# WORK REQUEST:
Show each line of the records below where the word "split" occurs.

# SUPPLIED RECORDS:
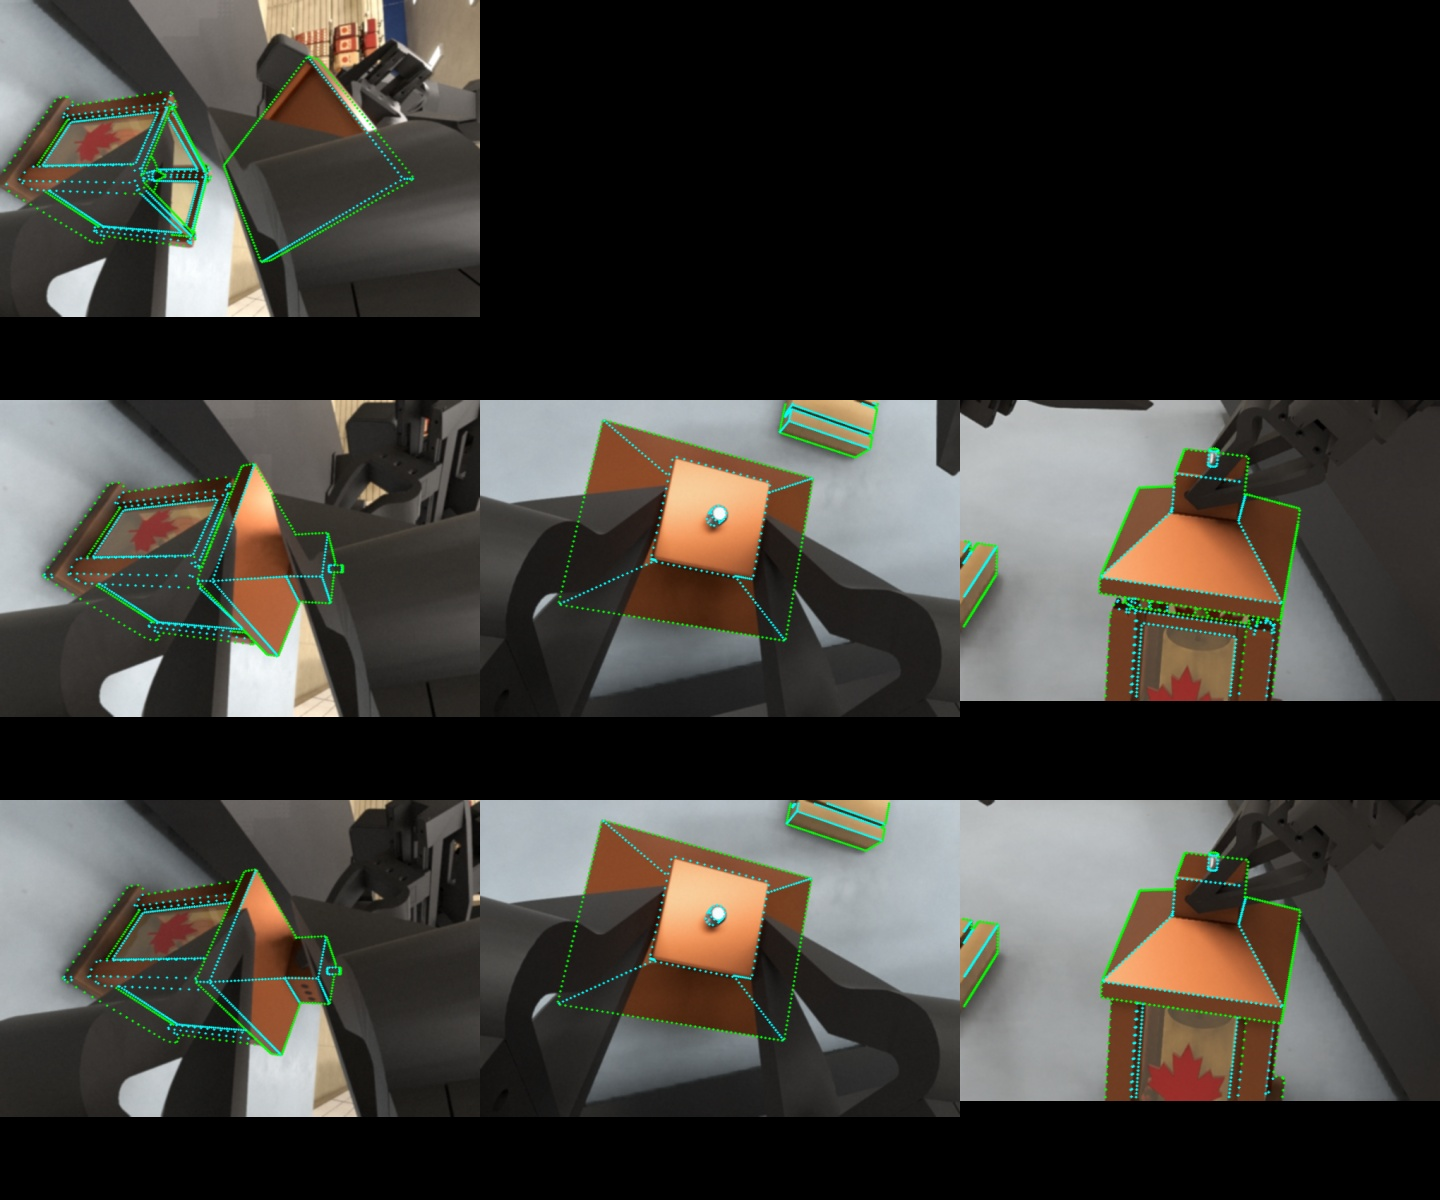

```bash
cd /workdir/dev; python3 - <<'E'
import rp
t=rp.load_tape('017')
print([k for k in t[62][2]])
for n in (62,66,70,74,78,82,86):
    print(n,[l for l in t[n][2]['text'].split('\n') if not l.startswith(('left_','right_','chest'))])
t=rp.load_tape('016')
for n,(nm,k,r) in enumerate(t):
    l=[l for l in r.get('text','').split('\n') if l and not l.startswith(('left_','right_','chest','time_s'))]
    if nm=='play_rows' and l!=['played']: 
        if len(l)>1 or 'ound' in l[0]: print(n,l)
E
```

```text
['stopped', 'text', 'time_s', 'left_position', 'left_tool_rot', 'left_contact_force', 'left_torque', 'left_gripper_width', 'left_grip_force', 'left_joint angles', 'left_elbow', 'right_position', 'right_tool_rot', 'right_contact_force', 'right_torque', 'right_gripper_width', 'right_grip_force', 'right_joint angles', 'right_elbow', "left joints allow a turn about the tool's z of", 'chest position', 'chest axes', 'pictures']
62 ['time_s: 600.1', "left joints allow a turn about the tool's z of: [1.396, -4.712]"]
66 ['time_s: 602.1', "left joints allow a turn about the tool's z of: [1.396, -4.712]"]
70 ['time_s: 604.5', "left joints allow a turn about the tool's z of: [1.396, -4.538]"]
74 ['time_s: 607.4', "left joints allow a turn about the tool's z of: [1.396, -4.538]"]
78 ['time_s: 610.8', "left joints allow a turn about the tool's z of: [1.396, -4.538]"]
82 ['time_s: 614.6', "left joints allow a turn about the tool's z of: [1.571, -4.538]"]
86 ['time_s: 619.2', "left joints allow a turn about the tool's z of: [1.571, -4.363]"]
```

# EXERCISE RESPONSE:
    print(n,[l for l in t[n][2]['text'].split('\n') if not l.startswith(('left_','right_','chest'))])
    l=[l for l in r.get('text','').split('\n') if l and not l.startswith(('left_','right_','chest','time_s'))]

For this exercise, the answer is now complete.